Is Cambridge about to face another year of town-gown acrimony over student activities on the River Cam? First there was uproar over drunken celebrations during the traditional end-of-exams “Suicide Sunday” party when students stripped to their underwear and frolicked in the water. Then fury erupted over close-up photos in The Sun on 13 June that appeared to show a college rowing crew “decapitating” a duckling with their oars in the run-up to the annual Bumps race. University authorities will hope that they don’t see a repeat of the saga surrounding the tearaway swan known as Mr Asbo, which pitted wildlife-loving locals against the university’s boating community – with one incensed houseboater even challenging a college crew to a cage fight over their alleged mistreatment of birdlife.
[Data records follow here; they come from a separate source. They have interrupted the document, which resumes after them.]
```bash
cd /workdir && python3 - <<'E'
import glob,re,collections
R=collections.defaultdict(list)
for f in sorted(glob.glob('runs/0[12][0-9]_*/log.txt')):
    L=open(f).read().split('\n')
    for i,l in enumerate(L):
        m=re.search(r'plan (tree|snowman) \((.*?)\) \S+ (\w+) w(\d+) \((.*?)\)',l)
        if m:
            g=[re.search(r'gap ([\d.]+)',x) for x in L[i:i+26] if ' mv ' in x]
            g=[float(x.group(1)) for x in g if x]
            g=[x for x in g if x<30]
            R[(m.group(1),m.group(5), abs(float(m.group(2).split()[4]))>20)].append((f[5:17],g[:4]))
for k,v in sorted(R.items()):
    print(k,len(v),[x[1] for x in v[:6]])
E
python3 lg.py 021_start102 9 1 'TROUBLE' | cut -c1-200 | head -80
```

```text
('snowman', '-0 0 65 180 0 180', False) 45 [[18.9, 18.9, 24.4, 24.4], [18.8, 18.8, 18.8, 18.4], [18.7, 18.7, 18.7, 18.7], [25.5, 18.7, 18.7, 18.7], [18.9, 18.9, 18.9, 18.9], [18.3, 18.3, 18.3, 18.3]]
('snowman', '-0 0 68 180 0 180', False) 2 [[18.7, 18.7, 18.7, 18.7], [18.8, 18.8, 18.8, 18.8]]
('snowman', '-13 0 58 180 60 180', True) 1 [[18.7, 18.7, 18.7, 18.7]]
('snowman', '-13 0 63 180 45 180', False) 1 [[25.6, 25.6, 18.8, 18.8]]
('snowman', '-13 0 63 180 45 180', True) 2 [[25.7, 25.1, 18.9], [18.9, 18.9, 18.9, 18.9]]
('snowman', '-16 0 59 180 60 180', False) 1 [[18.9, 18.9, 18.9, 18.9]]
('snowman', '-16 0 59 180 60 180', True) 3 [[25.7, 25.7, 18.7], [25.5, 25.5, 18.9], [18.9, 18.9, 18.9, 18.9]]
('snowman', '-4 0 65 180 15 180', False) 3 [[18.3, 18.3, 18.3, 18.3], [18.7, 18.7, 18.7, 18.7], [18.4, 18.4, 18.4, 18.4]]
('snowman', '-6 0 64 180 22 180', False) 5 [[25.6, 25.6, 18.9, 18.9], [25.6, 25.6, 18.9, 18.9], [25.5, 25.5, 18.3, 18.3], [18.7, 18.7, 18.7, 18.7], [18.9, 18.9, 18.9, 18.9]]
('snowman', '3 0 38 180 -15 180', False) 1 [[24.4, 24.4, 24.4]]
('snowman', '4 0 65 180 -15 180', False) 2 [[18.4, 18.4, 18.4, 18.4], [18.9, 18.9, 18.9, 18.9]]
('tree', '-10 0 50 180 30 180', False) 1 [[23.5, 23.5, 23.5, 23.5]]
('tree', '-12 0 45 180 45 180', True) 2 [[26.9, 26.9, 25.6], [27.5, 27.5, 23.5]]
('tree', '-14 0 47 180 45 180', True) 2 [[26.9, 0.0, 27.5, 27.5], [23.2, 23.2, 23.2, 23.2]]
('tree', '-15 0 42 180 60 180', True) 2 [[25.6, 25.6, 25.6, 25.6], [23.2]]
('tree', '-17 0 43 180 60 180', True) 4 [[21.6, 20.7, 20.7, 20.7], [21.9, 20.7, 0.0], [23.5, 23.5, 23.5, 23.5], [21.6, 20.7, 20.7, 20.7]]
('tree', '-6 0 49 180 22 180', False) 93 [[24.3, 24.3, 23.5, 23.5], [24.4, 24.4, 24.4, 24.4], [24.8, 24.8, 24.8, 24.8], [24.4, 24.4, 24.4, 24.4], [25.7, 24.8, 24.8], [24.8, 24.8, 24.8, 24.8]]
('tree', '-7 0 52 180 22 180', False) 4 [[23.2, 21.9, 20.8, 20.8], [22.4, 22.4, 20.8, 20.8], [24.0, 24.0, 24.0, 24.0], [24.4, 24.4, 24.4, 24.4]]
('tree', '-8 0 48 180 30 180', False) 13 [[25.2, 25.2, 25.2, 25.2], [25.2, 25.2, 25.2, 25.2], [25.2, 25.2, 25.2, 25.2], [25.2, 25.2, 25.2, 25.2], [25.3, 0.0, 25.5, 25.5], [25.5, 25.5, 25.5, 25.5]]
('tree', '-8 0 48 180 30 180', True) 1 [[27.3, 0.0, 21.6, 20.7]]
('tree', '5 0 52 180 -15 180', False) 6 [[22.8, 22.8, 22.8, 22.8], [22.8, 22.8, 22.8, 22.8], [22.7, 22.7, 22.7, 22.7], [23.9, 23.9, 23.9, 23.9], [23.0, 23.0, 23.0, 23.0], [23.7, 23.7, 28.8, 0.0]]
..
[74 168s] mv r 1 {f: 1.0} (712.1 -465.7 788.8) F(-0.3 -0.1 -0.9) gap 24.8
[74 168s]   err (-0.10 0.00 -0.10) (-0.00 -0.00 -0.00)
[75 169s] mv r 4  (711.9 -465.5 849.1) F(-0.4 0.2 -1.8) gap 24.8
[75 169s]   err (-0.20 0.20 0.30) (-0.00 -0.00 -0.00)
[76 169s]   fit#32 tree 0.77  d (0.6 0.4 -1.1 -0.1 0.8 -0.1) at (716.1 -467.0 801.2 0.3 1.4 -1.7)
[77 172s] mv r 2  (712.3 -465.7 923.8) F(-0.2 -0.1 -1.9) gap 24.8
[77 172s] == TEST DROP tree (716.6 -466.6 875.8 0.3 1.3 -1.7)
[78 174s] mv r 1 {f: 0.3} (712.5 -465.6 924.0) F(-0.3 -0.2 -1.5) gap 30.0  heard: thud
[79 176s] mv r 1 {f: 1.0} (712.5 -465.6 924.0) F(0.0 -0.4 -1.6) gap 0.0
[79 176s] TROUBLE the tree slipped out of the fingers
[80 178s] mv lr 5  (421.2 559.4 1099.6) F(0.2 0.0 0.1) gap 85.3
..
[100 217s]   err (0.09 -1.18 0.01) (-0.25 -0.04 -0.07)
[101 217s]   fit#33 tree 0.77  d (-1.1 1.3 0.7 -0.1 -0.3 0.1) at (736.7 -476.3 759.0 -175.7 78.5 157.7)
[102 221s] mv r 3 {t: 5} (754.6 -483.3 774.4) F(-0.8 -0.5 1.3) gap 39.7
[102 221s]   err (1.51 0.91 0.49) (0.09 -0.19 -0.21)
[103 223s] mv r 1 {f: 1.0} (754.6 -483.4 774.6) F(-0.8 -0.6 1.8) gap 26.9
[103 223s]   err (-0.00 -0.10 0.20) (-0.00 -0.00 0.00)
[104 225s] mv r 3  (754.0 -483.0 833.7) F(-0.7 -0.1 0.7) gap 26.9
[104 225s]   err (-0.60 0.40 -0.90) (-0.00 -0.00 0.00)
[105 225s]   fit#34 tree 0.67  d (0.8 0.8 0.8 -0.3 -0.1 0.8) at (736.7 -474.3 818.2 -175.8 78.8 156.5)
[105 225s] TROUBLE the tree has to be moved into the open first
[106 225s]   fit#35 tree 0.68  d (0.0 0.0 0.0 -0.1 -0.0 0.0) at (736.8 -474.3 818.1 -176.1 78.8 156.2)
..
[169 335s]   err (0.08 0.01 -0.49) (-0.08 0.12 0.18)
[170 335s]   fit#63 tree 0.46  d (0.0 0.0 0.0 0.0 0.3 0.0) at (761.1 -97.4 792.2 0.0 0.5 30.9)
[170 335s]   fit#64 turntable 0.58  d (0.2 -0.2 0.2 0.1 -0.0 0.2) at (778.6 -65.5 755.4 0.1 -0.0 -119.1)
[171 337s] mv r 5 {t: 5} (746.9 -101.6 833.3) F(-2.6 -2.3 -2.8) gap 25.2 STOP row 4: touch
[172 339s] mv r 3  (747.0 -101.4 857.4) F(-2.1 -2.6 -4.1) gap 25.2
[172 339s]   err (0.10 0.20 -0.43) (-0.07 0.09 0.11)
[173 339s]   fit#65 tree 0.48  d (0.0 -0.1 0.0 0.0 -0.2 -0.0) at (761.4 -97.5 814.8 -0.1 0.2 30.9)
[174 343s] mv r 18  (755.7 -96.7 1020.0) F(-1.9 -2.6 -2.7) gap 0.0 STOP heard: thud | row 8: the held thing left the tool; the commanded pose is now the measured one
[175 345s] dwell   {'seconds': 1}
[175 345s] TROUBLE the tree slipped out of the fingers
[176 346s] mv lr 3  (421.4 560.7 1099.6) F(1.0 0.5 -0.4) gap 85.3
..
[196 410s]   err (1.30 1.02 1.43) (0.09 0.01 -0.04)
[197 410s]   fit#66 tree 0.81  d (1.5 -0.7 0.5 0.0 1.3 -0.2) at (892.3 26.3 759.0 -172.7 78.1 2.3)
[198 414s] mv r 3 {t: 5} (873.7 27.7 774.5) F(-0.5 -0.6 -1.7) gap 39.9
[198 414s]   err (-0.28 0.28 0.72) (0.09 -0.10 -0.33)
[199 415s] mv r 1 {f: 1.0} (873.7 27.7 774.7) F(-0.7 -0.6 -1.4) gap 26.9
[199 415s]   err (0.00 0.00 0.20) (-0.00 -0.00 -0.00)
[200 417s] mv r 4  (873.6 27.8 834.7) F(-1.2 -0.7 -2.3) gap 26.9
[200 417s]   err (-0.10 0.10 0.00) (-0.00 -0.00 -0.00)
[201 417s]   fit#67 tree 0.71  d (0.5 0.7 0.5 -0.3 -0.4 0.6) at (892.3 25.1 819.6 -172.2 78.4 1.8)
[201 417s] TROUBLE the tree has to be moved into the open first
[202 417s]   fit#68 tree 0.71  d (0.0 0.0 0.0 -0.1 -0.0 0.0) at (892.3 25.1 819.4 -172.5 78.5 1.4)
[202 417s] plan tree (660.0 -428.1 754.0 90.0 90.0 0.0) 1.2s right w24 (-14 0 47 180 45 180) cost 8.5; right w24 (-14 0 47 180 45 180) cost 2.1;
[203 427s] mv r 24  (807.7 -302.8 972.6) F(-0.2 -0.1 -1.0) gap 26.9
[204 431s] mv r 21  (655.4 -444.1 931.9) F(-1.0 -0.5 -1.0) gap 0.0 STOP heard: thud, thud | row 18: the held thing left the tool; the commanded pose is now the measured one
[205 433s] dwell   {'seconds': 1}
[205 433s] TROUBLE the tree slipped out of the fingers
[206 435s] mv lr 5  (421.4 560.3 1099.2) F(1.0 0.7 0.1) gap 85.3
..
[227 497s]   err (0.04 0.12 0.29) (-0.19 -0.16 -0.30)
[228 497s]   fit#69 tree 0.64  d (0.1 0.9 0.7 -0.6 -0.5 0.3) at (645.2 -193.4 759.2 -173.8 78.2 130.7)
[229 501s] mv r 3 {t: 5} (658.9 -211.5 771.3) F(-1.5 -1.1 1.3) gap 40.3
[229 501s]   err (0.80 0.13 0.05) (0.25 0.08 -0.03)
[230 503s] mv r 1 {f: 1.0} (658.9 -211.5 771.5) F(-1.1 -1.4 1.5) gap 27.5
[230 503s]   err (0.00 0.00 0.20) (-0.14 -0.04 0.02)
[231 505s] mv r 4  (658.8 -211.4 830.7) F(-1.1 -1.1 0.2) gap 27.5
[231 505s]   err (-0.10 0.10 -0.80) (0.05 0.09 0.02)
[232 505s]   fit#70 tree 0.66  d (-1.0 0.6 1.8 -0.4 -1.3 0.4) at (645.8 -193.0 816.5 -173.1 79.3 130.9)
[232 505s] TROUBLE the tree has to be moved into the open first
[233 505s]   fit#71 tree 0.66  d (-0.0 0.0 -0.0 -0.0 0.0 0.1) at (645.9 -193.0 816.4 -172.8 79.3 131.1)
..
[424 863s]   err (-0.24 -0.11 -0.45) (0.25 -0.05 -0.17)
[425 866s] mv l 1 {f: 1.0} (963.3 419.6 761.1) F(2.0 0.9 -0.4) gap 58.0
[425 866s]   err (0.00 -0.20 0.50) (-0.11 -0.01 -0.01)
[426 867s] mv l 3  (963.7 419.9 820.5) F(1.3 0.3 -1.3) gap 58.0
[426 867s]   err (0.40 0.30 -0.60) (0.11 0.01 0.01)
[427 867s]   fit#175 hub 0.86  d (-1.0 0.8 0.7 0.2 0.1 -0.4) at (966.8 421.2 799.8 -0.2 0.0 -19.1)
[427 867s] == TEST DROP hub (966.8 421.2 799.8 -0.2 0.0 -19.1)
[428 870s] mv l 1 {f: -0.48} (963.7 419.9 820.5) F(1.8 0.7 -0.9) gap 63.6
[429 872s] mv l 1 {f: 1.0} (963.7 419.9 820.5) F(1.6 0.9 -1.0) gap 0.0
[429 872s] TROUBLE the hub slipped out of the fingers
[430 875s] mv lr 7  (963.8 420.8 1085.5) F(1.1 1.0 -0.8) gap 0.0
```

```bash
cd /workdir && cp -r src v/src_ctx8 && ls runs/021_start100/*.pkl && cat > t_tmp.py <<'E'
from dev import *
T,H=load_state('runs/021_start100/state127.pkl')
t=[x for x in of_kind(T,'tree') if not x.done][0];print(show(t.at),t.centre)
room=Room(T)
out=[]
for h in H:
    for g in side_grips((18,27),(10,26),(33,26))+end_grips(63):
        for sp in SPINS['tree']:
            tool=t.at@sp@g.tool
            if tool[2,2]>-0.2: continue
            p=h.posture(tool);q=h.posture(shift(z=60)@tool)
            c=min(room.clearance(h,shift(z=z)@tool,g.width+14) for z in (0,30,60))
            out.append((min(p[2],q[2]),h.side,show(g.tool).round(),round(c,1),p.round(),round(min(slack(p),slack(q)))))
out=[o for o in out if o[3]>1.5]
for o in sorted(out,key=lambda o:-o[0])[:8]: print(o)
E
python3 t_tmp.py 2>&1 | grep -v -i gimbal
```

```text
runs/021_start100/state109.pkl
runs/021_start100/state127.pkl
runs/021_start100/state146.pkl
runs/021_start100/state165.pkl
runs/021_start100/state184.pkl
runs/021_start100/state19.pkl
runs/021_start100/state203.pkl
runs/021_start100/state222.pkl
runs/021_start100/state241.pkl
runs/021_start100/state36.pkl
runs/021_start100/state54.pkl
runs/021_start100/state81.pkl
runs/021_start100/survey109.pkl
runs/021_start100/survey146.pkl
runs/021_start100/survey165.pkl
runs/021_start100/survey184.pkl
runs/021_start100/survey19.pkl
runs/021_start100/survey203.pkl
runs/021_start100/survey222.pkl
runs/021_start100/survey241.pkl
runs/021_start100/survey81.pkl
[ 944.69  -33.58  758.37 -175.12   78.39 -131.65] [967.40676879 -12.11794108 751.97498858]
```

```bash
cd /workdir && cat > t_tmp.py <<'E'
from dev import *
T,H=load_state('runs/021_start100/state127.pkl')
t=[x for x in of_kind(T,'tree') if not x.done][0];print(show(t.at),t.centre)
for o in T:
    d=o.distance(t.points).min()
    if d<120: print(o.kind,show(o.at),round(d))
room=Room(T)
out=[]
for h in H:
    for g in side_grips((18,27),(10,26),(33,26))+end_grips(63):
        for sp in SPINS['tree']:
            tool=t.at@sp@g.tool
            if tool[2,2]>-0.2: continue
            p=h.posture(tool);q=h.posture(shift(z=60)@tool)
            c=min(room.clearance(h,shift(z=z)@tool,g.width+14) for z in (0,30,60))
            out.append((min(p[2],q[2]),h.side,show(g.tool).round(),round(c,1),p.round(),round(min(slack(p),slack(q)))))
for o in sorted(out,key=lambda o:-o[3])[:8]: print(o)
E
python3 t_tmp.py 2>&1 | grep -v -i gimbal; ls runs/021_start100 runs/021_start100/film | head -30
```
A Chinese university is hoping to “encourage good study habits” by monitoring its entire campus using surveillance cameras, The Guardian reported on 16 June. Every area of Wuchang University of Technology’s 181-acre campus, including its classrooms and student dormitories, are now reportedly covered by CCTV watched by a 100-strong team of officials, according to a report on the local news site cnhubei.com, the paper said. “Playing with phones, napping or chatting during class have virtually disappeared,” said one university employee on the impact of the 6 million yuan (£645,000) camera system. But some female students have “expressed unease” about the surveillance of living quarters at the university in Wuhan, in central China. “Can I suggest installing surveillance cameras in the bedrooms of the university’s president and [Communist] party secretary?” said one Weibo user.
The Higher Education Policy Institute reacted angrily to news that CentreForum, formerly a Liberal Democrat thinktank, had changed its name to the Education Policy Institute as it takes on a new “mission” under executive chairman and former schools minister David Laws, who lost his seat as a Lib Dem MP at the general election. Nick Hillman, Hepi director, told Times Higher Education on 15 June that it “beggars belief that CentreForum were unable to come up with an original new name rather than pinching three-quarters of ours. I hope their research is more original than their naming policy.” Mr Laws said: “We are confident that the names are sufficiently distinct and we have worked hard to make sure there won’t be any confusion between Hepi and the Education Policy Institute.” This thinktank battle may intensify if the EPI comes within range of Hepi’s guns at any higher education events – it sounds as though Mr Hillman’s acronym acrimony could pierce armour from three miles.
The promise by Vote Leave that there will be “more than enough money” to ensure that higher education does not lose out in the event of Brexit cut little ice with universities in the final days before polling day for the European Union referendum. The letter, signed by 13 senior Conservatives and published on 14 June, promised to “continue to fund EU programmes in the UK until 2020”, but Universities UK quickly responded by saying that “EU support…goes far beyond money”. However, it was the letter’s quotation of Sir Andre Geim’s Nobel lecture in which he explained he could “offer no nice words” for the “unnecessarily bureaucratic” system of EU framework funding that looked like it really backfired. Experts pointed out that the letter’s quotation of Sir Andre had removed the words “except for the European Research Council”. Indeed, Geim and his research partner Sir Konstantin Novoselov have received about €12 million (£9.5 million) from the ERC for their Nobel prizewinning work on graphene at the University of Manchester.
With the “based on real life events” poltergeist movie The Conjuring 2 riding high at the US box office, many moviegoers have been persuaded that such hauntings do really happen. So it’s good to have a university-based “ghost buster” on hand to debunk a few paranormal myths, particularly around the 1970s so-called Enfield Poltergeist incident that inspired the latest Hollywood hit. Chris French, a psychologist at Goldsmiths, University of London, who heads the Anomalistic Psychology Research Unit, told Time Out on 17 June why the famous haunting of twin sisters in a North London council house was a hoax. Professor French explained how it was probably a “schoolgirl prank that got out of hand”, adding that the classic photo of 11-year-old Janet Hodgson levitating above her bed could easily have been her jumping up and down. “There is lots of evidence to suggest she’s not hovering in mid-air,” said French, who likes to describe his work as dealing with the “psychology of weird shit”.